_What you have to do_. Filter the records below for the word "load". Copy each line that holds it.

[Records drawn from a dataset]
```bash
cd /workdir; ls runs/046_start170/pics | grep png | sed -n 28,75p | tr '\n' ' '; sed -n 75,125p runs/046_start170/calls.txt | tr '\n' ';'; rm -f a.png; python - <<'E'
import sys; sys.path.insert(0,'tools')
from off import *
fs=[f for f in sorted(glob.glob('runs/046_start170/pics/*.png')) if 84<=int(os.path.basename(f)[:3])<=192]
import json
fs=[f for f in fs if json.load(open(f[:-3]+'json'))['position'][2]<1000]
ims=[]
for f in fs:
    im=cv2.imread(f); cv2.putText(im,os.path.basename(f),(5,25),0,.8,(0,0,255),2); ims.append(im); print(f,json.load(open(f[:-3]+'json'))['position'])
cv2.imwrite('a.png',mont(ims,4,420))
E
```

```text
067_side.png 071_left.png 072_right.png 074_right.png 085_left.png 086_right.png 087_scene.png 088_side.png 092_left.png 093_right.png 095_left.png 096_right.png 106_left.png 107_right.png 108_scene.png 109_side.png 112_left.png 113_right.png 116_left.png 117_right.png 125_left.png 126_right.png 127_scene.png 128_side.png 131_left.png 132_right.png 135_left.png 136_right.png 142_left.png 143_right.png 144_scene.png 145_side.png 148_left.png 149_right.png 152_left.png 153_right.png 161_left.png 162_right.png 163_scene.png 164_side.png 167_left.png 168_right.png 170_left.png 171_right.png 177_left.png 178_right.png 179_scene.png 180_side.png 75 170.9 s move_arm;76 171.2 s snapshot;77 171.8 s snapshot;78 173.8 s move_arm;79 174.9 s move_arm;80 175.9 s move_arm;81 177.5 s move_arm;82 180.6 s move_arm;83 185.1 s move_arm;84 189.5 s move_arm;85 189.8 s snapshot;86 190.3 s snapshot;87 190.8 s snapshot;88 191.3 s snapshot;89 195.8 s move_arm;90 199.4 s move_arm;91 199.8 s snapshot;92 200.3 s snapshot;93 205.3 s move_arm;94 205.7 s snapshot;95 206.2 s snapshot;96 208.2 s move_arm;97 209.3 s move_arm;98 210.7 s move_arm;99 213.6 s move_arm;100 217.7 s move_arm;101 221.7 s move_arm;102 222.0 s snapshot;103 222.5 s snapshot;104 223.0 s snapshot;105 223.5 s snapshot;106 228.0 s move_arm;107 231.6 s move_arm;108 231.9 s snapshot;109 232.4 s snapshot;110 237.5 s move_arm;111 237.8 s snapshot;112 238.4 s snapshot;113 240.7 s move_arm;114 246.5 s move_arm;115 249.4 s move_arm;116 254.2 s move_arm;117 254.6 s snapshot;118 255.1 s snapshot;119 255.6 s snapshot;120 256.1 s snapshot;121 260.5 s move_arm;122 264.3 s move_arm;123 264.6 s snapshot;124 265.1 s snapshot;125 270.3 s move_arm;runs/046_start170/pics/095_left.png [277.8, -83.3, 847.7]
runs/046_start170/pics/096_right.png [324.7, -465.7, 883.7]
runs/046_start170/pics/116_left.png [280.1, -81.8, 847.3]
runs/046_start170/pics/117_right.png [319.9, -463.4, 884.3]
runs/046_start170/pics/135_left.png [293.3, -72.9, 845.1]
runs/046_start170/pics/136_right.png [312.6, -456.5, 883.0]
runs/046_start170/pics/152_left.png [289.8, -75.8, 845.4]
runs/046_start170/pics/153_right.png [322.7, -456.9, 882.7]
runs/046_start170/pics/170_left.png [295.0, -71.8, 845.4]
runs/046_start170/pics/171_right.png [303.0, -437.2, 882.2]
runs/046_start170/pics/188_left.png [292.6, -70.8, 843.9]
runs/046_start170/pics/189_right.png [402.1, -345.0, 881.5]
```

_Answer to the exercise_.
fs=[f for f in fs if json.load(open(f[:-3]+'json'))['position'][2]<1000]
    im=cv2.imread(f); cv2.putText(im,os.path.basename(f),(5,25),0,.8,(0,0,255),2); ims.append(im); print(f,json.load(open(f[:-3]+'json'))['position'])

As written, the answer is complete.